В ту ночь, ночь после моего так и не отмеченного дня рождения, я не знал подробностей гибели ребят. Но и без этого навсегда остался во мне тот тоскливый ужас неизвестности. Мыслей о смерти семнадцати парней. И о том, что, возможно, сейчас эта смерть бродит где-то рядом с нами…
Вниз за сухпаем отправился взвод с приданными сапером и связистом. Все, как накануне у нас. Разница была только в том, что аккумуляторы у рации были севшими. И еще в том, что вниз спускался вместе с бойцами первой роты сидевший с ней до этого комбат. Был он мужик резкий и напористый. Во время спуска группа встретила «зеленых». Те сказали, что они здесь уже несколько часов и что все чисто.

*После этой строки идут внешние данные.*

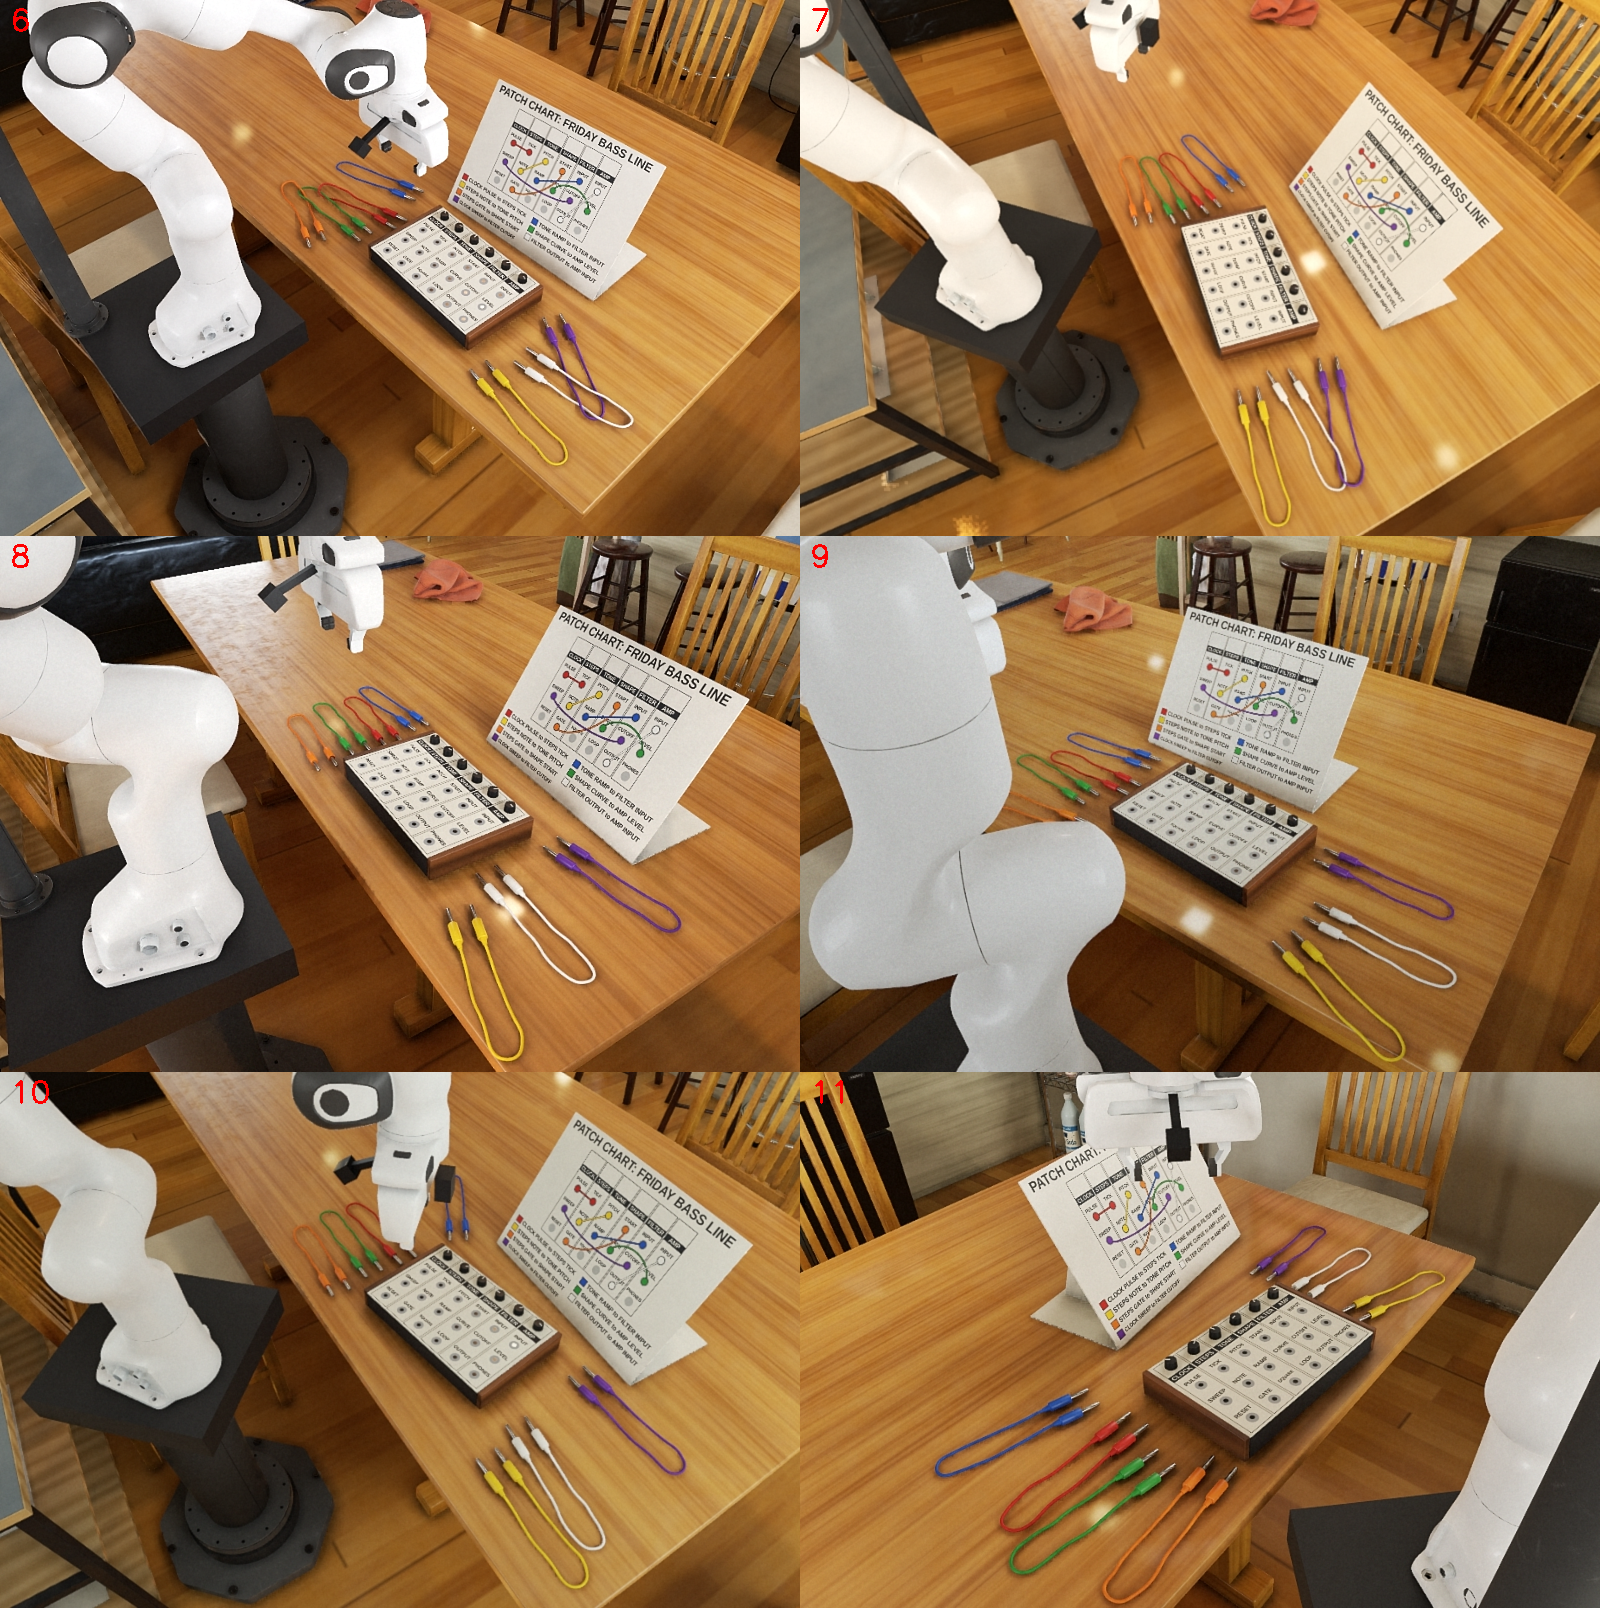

То ли это подействовало на комбата, то ли сказалась его обычная напористость и желание поскорее оказаться после горки хоть в какой-то «цивилизации», в расположении бригады у подножия Нарая… Как бы там ни было, но как только бойцы забрали весь привезенный сухпай, комбат приказал броне трогаться. Никто не решился возражать, хотя по правилам броня должна была остаться прикрывать подъем группы. Но ведь «зеленые» сказали, что все чисто…
Двинулись назад. Через какое-то время встретили тех же «зеленых». «Все хорошо, шурави. Удачной дороги!»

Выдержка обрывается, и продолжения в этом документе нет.